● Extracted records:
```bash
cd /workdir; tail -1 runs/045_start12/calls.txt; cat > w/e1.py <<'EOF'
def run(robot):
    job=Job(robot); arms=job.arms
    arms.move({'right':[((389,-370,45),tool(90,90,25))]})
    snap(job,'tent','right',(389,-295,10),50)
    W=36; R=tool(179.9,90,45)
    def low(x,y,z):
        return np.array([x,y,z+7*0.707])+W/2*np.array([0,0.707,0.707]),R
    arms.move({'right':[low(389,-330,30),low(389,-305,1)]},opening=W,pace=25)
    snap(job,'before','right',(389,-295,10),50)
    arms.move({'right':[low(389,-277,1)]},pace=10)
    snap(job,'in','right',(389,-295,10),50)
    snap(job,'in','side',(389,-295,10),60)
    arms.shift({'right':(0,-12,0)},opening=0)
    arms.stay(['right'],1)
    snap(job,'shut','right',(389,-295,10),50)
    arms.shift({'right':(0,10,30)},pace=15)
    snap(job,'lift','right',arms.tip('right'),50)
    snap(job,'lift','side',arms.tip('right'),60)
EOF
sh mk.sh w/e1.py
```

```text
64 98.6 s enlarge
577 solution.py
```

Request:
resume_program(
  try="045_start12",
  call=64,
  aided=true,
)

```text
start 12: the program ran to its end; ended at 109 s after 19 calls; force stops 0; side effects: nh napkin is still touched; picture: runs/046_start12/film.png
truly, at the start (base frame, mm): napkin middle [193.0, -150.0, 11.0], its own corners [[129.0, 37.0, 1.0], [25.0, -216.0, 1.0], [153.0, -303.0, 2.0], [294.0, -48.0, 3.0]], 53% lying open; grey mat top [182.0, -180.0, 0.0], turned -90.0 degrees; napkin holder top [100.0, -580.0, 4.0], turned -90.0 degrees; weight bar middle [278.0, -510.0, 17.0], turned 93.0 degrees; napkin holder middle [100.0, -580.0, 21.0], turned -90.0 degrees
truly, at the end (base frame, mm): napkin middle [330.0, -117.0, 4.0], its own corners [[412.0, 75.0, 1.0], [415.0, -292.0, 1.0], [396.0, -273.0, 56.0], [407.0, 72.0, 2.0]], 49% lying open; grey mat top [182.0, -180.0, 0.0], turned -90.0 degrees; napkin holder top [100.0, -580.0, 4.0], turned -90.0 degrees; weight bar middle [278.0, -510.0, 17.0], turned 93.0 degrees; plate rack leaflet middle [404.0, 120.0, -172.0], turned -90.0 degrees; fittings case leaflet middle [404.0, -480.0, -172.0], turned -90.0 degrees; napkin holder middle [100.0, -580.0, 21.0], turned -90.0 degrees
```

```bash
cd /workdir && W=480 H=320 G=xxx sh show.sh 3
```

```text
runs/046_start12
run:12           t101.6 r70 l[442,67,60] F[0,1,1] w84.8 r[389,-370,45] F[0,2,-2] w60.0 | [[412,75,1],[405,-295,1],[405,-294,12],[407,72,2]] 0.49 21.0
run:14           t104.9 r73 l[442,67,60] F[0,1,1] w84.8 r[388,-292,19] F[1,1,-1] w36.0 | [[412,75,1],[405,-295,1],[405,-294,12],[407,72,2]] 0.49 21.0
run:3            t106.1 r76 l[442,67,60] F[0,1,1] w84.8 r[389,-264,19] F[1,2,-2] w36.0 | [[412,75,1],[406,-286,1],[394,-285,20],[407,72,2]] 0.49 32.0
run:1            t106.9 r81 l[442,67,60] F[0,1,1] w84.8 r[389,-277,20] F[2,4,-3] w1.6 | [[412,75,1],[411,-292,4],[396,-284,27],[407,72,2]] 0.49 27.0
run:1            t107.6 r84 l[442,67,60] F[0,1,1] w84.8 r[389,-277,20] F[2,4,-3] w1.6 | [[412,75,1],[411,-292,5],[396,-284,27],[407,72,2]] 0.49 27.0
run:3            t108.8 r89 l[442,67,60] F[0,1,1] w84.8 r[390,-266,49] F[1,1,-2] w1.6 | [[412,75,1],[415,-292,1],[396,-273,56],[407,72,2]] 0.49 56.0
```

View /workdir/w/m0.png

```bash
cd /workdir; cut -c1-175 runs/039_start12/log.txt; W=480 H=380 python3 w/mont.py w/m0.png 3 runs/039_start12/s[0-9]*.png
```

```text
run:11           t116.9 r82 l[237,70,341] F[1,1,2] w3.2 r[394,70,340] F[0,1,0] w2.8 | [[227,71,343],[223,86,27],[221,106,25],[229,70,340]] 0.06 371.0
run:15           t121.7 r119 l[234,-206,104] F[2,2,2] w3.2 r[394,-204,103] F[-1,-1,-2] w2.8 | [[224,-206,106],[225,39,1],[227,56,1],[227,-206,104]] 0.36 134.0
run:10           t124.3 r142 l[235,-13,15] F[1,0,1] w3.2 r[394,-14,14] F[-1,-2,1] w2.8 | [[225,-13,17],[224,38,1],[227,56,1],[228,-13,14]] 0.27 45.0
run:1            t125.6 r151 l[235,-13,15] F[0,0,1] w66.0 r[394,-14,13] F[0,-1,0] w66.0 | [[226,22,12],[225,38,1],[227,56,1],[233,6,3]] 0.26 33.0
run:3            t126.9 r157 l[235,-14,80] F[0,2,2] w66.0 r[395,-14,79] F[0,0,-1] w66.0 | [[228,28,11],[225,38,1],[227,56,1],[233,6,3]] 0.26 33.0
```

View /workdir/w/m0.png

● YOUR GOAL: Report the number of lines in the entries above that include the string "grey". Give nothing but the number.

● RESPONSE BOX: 2